Dear attorney general-elect Kris Kobach:

Congratulations on your election as our state’s next attorney general.

I write this open letter in my capacity as the president of the Kansas Coalition for Open Government. My purpose is to express my hope for establishing a working relationship between the coalition and your administration to achieve what I believe to be a shared goal: educating the public about the importance of transparency at all levels of Kansas government.

Transparency is vital. For example, it is how family members of crime victims learn about what happened to their loved ones. A lack of transparency is why there was such an uproar over unknowns about how taxpayer dollars were leveraged during the Panasonic plant negotiations. Transparency is, at its heart, the ability of members of a democracy to challenge or verify what the government tells us.
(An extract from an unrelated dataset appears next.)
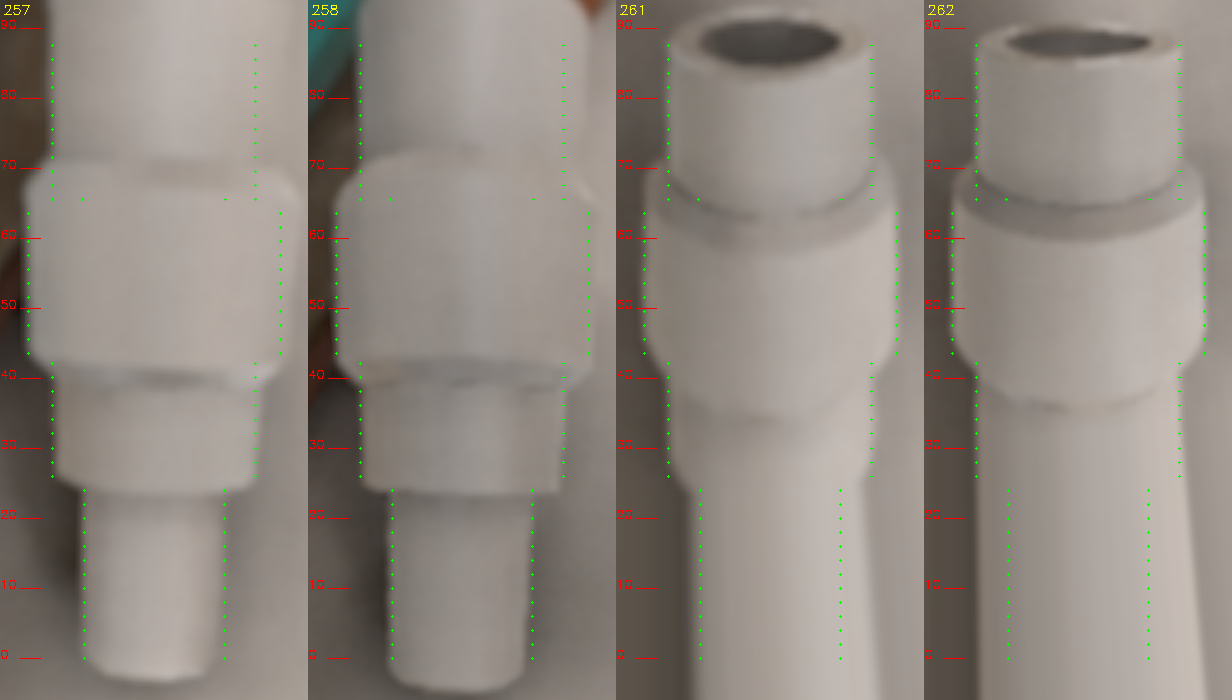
As you know, the Attorney General’s Office plays a critical role in promoting transparency in the state. Under Kansas law, the office is afforded more authority than any other entity to investigate and act on complaints made by members of the public that a public agency has violated the Kansas Open Records Act or the Kansas Open Meetings Act, such as when an agency denies access to a record that should have been available or a has a meeting behind closed doors that should have been open.

Although county and district attorneys, as well as members of the public, have authority to bring civil lawsuits to enforce open government laws, only the Attorney General’s Office has authority to enter into a “consent decree” with the offending agency or issue a “finding of violation” against such agency to resolve the complaint.

Your predecessor, who worked with legislators to pass the bill conferring these additional powers on the office in 2015, established an Open Government Enforcement Unit within his office that was effectively the sole arbiter of open government law in this state for the latter half of his tenure.

Now, Kansans have given you the responsibility to serve as the state’s primary enforcer of open government laws. With that responsibility comes broad investigatory and enforcement authority, including the ability to issue subpoenas to public agencies to enforce open meetings laws.

But I think we can agree that the most important component of effective open government law enforcement is education.

Your predecessor routinely offered open government training sessions for public employees and officials, the news media, and members of the public. Not only do such sessions help prevent public agencies from violating open government laws, but they also serve as a constructive way to resolve complaints because the office can order officials to remedy certain violations by attending.

To whatever extent the Attorney General’s Office under your leadership welcomes assistance in offering and developing such education, the coalition is happy to help. Our organization, a 501(c)(3) nonprofit formed in 1999, has provided open government training sessions, sometimes in partnership with the office, for more than two decades.

We offer a wide variety of open government education resources on our website, including KORA and KOMA training slides based largely on outlines of open government laws written by your predecessor.

Finally, for many years, the Attorney General’s Office and the Kansas Coalition for Open Government worked together to offer KORA and KOMA training. But that practice was suspended for a variety of reasons, not the least of which was your predecessor’s selective application of the plain language of KORA. It is my hope, despite past differences, that your administration recognizes the benefit of our shared history and would be willing to discuss how we might resume working together to serve the public interest during your term.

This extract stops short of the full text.